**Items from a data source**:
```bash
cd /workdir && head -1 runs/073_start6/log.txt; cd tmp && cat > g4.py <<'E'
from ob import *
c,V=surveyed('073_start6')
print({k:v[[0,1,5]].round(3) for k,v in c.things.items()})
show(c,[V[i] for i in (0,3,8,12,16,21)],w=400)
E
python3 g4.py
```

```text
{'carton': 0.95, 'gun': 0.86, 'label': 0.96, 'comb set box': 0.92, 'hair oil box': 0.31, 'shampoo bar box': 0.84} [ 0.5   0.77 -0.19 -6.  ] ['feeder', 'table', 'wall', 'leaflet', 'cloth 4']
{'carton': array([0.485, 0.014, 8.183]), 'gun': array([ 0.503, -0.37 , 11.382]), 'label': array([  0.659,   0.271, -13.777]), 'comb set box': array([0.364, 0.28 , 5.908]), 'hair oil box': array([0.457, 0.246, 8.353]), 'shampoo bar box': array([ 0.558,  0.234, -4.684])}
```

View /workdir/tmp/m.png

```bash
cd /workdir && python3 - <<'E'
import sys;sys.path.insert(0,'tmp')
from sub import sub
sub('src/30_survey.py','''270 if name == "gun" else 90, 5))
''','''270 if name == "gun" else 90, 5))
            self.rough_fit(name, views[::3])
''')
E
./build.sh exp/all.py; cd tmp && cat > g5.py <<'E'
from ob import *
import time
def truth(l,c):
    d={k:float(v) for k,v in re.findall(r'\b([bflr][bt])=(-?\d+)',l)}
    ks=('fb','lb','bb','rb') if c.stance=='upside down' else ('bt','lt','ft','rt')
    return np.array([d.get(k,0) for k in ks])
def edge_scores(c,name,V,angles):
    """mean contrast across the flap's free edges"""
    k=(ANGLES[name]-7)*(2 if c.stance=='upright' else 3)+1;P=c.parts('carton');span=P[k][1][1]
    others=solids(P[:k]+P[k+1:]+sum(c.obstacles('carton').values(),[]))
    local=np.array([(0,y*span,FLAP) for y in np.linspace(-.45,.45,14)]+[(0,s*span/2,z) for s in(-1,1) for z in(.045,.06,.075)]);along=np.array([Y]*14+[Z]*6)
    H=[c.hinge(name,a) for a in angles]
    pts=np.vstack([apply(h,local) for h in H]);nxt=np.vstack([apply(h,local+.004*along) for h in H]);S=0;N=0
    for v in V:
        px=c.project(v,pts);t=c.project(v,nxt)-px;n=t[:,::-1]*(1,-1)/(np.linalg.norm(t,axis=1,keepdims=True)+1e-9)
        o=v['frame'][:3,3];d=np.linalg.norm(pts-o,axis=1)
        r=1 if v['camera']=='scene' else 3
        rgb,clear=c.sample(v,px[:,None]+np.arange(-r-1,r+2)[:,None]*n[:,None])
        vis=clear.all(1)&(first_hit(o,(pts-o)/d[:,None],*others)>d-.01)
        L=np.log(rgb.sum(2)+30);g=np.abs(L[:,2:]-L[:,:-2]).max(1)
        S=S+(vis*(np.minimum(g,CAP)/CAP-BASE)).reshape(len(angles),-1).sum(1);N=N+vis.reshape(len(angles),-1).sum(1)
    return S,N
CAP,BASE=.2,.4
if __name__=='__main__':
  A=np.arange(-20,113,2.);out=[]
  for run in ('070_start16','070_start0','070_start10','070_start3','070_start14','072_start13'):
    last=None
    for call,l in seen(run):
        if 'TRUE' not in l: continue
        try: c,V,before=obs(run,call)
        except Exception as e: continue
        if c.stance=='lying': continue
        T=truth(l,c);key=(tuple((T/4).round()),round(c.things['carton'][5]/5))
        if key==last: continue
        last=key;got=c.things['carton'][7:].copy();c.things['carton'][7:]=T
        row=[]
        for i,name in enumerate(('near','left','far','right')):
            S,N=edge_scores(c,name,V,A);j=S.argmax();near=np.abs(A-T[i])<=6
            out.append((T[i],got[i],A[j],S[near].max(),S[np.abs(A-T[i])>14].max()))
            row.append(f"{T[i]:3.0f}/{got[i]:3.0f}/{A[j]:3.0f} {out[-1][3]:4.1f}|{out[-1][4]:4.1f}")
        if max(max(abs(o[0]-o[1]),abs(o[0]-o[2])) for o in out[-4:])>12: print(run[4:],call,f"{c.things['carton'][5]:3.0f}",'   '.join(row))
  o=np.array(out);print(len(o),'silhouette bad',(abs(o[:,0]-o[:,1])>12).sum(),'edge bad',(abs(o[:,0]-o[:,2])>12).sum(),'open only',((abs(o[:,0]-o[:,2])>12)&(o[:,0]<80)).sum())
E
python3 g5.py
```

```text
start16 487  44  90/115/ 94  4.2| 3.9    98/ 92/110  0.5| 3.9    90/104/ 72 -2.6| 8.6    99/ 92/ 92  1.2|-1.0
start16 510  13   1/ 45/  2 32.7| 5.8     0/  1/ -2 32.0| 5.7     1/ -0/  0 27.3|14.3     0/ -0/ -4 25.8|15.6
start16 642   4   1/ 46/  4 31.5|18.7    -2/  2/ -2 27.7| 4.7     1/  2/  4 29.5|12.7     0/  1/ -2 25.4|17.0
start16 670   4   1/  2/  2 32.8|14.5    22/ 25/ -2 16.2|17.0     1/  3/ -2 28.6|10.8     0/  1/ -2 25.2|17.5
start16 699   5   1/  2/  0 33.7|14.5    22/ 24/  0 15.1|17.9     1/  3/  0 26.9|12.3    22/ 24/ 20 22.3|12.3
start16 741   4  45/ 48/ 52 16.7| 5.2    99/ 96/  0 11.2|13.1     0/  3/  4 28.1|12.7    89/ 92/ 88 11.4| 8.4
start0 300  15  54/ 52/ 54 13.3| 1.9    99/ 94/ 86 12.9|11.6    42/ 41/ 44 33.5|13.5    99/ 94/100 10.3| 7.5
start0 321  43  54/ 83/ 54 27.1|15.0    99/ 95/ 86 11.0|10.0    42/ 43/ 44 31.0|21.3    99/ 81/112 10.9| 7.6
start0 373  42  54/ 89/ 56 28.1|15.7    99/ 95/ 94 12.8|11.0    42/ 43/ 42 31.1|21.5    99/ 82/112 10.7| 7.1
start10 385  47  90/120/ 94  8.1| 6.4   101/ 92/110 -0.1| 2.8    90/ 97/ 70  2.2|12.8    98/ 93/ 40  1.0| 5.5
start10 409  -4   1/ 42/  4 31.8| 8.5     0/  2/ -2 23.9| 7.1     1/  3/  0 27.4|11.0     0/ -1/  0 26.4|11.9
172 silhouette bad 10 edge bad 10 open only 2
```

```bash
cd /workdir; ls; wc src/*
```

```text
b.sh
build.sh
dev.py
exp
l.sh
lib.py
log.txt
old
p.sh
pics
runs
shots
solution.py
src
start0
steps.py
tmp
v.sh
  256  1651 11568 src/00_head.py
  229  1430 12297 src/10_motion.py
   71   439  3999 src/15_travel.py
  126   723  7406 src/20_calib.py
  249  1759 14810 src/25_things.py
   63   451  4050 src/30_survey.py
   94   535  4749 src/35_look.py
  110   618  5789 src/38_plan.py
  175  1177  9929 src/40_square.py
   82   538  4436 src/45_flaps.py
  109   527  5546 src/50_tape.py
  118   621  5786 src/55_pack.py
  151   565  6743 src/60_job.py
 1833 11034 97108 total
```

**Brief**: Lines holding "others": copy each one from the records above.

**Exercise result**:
    others=solids(P[:k]+P[k+1:]+sum(c.obstacles('carton').values(),[]))
        vis=clear.all(1)&(first_hit(o,(pts-o)/d[:,None],*others)>d-.01)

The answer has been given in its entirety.